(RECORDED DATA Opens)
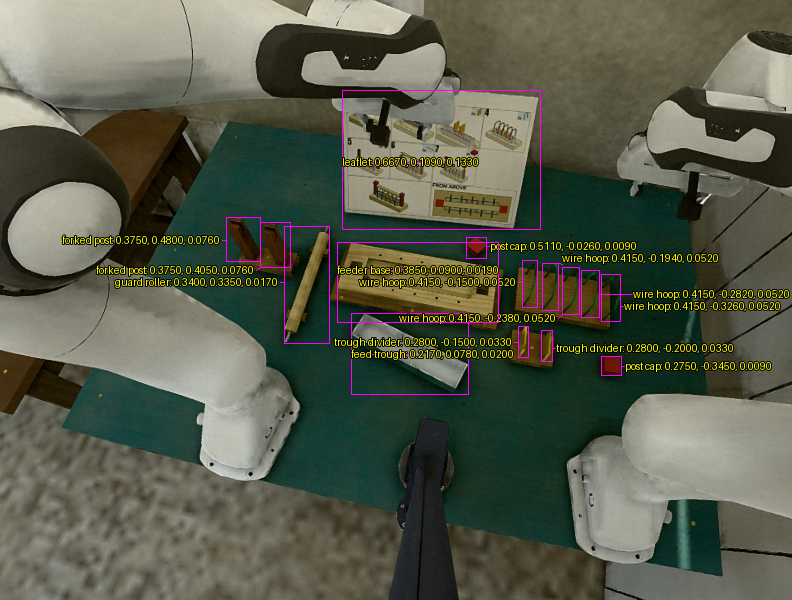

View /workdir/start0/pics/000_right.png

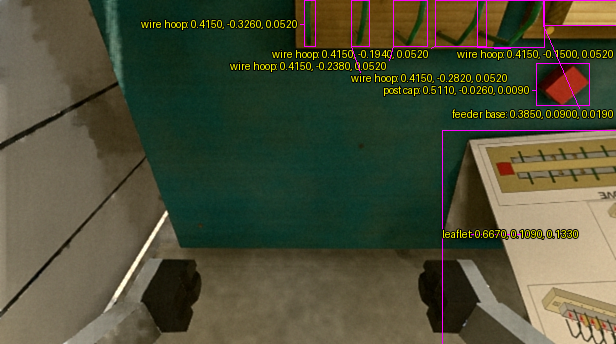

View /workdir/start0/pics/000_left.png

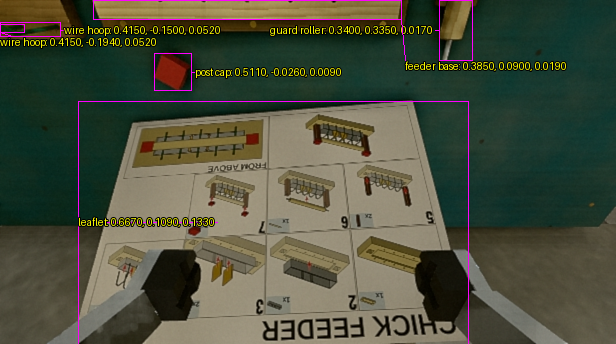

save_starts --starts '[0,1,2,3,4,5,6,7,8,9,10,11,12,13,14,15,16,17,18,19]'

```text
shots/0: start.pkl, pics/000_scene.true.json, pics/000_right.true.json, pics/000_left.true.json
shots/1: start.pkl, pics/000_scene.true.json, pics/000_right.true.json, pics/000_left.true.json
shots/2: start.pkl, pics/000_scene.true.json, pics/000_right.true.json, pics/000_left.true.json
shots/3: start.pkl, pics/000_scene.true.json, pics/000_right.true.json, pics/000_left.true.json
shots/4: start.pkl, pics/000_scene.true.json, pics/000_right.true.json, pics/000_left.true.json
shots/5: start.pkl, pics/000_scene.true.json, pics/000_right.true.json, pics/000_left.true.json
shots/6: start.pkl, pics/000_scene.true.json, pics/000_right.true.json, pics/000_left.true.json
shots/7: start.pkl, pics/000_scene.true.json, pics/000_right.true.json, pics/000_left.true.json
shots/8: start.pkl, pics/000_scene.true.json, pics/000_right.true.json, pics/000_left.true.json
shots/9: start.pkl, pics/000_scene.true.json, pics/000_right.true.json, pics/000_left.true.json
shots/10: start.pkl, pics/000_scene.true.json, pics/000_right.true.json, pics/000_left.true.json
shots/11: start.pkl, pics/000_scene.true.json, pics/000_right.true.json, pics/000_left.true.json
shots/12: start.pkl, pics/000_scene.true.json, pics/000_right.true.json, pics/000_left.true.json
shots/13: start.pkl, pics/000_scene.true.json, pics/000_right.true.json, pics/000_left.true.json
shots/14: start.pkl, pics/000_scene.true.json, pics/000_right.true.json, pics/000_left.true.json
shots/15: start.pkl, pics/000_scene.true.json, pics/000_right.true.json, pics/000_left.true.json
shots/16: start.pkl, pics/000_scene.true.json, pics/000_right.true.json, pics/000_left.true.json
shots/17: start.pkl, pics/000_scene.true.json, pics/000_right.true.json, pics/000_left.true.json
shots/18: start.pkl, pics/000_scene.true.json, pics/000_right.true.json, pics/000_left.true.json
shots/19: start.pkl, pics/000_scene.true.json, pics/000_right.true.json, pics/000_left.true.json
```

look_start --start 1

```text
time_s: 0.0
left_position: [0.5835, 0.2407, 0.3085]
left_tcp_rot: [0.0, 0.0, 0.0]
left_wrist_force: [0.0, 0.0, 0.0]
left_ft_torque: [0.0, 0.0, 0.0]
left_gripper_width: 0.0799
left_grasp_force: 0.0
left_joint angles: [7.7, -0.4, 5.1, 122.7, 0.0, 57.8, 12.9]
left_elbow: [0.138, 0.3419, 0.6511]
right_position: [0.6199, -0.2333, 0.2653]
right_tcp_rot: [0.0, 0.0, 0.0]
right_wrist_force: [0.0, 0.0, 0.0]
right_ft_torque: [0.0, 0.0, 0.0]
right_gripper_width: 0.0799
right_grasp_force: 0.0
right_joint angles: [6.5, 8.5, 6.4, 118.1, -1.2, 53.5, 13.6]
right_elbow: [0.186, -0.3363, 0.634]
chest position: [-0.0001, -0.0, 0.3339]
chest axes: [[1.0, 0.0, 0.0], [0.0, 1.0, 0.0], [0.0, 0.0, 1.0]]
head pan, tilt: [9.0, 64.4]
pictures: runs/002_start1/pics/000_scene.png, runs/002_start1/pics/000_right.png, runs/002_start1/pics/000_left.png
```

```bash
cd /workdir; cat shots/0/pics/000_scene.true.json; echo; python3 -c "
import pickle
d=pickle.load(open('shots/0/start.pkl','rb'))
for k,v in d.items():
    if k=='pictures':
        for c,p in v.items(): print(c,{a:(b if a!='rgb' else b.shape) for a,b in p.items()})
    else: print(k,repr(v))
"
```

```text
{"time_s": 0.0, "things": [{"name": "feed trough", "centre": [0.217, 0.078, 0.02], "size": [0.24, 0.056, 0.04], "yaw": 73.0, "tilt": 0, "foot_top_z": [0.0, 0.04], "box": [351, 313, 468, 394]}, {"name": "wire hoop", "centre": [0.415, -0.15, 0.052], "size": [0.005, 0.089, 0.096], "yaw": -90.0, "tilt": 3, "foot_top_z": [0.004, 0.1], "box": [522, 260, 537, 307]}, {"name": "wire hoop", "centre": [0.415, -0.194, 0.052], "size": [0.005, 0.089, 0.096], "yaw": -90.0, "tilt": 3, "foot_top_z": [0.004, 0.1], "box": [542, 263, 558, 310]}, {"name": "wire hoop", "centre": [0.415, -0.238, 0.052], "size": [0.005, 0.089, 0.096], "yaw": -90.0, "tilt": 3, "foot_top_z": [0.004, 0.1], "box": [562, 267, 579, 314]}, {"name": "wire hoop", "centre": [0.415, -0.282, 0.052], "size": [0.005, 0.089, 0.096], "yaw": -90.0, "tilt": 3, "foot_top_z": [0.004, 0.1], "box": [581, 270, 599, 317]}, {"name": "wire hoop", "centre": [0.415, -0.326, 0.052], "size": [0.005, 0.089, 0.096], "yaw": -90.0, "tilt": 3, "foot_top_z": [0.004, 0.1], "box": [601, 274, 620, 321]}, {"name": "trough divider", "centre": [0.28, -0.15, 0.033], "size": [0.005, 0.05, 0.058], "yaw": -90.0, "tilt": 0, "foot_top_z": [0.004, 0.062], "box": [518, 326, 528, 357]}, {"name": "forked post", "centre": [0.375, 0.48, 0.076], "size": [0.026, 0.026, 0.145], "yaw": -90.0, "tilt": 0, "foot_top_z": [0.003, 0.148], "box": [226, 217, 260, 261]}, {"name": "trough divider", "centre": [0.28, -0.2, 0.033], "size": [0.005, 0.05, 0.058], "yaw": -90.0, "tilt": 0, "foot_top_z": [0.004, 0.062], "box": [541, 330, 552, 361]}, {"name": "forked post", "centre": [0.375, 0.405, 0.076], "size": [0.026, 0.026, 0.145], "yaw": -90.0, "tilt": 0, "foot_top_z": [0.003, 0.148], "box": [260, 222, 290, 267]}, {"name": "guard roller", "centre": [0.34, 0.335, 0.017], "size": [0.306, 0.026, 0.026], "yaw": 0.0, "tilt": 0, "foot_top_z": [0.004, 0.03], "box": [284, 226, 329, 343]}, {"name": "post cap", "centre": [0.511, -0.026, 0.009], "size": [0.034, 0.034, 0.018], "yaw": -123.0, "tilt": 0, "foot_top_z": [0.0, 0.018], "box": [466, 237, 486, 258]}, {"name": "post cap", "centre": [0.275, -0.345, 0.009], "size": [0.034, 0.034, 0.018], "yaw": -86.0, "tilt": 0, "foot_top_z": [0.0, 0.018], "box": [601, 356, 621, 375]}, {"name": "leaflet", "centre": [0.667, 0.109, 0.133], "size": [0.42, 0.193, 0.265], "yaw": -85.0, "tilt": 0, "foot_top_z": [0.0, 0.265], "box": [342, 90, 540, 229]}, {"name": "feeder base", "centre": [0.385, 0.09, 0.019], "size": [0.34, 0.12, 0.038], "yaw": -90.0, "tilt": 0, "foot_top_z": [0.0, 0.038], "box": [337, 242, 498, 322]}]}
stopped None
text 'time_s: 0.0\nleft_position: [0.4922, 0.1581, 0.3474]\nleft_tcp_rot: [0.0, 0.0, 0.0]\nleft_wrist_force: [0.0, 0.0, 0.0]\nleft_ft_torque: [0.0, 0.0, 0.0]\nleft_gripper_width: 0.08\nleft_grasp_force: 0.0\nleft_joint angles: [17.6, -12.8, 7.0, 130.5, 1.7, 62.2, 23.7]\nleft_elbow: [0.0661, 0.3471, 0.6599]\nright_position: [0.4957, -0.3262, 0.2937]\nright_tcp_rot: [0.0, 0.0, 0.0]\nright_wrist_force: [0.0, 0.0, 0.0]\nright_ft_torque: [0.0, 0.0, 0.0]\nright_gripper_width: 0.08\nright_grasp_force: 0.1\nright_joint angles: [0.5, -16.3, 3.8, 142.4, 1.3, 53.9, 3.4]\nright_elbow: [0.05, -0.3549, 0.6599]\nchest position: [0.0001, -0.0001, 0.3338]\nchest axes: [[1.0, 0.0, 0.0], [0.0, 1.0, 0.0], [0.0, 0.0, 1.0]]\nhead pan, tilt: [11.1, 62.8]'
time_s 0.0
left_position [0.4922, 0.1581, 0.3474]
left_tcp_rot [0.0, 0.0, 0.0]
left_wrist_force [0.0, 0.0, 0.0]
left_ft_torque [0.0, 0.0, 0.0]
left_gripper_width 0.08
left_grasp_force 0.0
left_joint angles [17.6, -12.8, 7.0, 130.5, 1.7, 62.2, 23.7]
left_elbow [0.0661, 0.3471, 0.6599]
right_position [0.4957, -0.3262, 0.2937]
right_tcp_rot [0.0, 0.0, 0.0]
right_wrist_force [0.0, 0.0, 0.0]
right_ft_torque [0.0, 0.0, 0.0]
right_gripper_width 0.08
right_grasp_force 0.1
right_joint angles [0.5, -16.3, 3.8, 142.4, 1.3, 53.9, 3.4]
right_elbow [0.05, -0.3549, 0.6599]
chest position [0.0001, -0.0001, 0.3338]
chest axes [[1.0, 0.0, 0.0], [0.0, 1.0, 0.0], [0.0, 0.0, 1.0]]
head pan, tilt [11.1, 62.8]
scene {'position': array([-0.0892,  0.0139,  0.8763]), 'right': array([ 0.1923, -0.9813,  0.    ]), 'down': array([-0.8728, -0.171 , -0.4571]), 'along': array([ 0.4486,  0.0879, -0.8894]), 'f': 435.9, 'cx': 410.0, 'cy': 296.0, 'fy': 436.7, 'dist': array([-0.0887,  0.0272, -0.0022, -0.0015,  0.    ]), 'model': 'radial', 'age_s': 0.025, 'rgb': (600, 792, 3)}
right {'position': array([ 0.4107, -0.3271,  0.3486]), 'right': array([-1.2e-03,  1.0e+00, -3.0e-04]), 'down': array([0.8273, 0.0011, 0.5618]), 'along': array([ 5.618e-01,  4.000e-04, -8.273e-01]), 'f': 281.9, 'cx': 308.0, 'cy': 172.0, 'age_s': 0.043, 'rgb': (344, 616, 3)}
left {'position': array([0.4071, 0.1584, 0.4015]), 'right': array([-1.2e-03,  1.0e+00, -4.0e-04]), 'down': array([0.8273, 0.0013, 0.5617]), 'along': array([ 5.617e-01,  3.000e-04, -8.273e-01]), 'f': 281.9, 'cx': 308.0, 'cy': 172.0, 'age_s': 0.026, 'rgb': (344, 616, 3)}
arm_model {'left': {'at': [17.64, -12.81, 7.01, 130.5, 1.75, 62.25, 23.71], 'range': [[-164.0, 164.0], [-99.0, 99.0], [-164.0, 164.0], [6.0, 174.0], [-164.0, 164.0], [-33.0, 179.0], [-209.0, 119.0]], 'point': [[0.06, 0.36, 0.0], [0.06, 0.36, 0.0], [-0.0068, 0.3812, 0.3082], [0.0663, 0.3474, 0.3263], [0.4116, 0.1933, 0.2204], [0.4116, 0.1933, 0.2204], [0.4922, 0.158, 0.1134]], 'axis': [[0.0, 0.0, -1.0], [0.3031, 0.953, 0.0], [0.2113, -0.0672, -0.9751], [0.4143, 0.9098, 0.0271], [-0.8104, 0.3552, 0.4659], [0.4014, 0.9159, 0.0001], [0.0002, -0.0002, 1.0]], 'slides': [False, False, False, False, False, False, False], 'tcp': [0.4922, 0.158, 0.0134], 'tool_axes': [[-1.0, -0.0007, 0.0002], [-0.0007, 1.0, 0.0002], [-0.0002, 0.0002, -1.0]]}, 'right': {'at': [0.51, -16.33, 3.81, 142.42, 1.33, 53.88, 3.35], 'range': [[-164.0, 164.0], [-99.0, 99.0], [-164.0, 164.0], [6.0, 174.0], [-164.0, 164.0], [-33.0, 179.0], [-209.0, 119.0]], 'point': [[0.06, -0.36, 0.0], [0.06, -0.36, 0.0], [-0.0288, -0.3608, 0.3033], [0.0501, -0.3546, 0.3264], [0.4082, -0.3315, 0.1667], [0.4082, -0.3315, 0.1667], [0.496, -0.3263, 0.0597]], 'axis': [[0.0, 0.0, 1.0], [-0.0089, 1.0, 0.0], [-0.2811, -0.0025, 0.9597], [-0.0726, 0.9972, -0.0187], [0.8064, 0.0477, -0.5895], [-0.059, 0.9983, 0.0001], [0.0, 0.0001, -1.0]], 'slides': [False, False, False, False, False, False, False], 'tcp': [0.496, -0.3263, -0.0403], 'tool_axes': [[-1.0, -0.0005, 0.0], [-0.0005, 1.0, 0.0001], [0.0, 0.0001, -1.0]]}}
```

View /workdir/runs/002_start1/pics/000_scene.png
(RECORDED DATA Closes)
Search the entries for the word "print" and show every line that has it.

        for c,p in v.items(): print(c,{a:(b if a!='rgb' else b.shape) for a,b in p.items()})
    else: print(k,repr(v))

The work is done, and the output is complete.